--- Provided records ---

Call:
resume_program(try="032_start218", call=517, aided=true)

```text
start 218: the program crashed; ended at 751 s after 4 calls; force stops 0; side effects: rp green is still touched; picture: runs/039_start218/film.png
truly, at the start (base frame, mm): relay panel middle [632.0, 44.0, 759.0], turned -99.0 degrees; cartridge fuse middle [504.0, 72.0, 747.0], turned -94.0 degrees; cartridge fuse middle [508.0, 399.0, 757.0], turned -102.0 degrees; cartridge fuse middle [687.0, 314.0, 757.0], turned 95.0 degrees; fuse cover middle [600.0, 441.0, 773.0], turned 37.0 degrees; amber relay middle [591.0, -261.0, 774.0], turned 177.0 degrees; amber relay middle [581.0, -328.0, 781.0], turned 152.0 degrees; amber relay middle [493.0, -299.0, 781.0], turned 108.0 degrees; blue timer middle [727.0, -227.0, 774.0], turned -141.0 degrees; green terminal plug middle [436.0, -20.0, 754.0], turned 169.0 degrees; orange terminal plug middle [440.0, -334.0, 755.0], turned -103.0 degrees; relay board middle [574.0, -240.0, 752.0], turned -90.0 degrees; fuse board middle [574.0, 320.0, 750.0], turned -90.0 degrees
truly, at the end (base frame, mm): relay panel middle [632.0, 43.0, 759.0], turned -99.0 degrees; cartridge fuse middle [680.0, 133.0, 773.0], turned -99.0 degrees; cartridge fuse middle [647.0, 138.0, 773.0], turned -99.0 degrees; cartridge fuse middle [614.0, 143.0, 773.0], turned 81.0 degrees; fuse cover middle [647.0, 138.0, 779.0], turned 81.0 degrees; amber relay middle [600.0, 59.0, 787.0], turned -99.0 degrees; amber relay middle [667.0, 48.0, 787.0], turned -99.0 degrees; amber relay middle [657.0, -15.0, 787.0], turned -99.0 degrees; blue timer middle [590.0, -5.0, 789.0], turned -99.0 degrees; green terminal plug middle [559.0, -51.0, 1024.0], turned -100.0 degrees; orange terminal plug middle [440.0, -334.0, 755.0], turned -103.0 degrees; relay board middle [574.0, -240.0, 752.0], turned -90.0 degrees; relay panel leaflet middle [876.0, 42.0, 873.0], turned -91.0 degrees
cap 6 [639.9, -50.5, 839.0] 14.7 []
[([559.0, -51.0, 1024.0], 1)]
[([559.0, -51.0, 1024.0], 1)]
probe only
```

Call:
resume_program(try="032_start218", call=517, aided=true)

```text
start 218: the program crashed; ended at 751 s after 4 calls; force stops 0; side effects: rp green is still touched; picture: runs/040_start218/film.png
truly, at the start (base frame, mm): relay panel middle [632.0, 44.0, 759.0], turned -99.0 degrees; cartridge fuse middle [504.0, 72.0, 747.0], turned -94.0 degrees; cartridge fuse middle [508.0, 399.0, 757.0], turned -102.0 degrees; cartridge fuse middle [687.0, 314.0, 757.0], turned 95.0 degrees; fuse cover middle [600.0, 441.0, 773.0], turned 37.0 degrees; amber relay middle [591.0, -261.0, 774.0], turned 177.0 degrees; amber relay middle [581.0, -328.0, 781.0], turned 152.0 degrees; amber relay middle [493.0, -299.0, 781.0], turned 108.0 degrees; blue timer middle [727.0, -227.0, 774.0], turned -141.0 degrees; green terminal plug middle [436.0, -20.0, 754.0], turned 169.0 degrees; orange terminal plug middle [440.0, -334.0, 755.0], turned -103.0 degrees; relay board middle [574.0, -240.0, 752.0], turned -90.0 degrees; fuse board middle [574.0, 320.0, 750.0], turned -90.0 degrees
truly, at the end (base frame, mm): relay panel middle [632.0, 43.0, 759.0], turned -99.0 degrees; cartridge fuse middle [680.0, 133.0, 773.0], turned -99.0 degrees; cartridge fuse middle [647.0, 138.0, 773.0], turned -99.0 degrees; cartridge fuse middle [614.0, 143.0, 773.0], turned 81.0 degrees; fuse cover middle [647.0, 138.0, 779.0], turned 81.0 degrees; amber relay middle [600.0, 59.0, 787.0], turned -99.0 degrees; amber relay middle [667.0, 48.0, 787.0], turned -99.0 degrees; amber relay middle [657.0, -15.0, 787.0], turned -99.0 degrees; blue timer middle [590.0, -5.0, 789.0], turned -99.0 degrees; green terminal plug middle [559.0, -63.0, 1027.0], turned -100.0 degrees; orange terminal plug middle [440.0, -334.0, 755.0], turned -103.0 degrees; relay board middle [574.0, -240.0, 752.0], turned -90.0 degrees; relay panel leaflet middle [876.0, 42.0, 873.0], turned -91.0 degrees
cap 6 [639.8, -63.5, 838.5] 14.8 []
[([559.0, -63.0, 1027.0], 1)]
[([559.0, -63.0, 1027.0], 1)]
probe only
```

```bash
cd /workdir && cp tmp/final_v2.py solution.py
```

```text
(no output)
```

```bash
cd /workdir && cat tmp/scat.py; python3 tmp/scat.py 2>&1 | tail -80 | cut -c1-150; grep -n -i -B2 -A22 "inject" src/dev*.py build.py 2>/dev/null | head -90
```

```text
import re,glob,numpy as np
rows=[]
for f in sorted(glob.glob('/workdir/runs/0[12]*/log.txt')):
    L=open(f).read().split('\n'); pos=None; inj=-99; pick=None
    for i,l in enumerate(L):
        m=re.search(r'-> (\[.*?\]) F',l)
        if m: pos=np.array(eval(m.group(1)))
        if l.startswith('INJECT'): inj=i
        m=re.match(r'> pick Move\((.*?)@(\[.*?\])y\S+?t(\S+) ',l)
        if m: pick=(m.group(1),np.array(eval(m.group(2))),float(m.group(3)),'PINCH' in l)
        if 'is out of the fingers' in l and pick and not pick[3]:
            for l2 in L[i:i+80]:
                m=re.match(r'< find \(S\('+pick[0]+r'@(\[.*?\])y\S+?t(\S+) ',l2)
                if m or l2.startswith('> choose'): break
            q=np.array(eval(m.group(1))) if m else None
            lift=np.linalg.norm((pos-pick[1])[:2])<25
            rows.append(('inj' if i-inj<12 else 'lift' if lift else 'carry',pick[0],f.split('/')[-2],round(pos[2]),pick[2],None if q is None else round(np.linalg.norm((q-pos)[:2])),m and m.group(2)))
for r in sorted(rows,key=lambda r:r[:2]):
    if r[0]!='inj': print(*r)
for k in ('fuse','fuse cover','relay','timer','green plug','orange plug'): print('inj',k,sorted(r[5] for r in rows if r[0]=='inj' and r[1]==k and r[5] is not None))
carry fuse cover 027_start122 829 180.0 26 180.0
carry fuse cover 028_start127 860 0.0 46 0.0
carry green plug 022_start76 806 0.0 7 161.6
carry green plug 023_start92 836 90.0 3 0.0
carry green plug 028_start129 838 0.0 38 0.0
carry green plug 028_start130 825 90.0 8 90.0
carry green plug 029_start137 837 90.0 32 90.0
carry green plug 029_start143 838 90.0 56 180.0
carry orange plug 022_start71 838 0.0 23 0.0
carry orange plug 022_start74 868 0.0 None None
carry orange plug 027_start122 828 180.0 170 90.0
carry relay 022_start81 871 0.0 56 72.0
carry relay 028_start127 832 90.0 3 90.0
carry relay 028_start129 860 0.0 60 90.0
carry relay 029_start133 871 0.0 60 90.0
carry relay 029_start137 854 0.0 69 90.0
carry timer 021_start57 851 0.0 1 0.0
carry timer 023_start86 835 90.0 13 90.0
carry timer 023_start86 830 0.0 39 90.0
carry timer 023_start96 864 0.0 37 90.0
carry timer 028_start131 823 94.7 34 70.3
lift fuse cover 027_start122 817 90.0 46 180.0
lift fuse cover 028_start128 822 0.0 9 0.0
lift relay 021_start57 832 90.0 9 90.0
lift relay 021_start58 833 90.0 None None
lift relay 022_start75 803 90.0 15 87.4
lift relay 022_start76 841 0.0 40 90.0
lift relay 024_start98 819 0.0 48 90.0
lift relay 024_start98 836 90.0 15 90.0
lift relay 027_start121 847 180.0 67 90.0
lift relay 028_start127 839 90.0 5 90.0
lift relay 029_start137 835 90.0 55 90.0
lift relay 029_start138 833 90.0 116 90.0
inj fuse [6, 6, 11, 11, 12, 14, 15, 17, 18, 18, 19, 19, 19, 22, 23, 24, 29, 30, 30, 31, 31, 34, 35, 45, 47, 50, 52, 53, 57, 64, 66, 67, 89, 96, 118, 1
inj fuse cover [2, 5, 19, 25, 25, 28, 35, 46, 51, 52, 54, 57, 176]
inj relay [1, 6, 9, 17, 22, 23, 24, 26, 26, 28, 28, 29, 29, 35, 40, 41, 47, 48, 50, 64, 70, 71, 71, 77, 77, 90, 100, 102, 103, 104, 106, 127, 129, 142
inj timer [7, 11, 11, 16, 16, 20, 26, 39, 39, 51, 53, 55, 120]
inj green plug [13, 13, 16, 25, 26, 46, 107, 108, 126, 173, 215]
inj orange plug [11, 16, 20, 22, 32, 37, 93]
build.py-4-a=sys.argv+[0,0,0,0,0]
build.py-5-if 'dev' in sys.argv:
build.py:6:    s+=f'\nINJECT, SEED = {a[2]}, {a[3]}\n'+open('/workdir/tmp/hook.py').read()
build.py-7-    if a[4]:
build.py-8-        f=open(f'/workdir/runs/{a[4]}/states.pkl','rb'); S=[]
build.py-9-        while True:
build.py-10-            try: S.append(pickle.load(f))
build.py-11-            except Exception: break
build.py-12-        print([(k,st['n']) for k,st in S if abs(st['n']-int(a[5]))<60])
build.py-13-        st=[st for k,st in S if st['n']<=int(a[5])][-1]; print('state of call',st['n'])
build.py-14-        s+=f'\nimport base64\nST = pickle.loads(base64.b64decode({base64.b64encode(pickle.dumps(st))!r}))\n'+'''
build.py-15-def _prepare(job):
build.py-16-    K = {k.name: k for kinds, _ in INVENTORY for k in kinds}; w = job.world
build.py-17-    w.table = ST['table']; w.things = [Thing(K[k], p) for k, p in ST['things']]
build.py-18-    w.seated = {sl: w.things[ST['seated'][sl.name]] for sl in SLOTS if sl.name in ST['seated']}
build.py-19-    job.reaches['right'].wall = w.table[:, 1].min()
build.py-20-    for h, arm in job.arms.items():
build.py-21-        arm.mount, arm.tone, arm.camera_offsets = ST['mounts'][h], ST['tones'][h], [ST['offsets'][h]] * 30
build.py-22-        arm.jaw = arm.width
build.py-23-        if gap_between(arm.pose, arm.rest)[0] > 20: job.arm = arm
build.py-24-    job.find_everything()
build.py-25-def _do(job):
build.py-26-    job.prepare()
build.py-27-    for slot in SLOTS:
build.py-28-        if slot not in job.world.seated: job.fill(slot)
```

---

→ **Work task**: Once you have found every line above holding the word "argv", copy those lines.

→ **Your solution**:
build.py-4-a=sys.argv+[0,0,0,0,0]
build.py-5-if 'dev' in sys.argv:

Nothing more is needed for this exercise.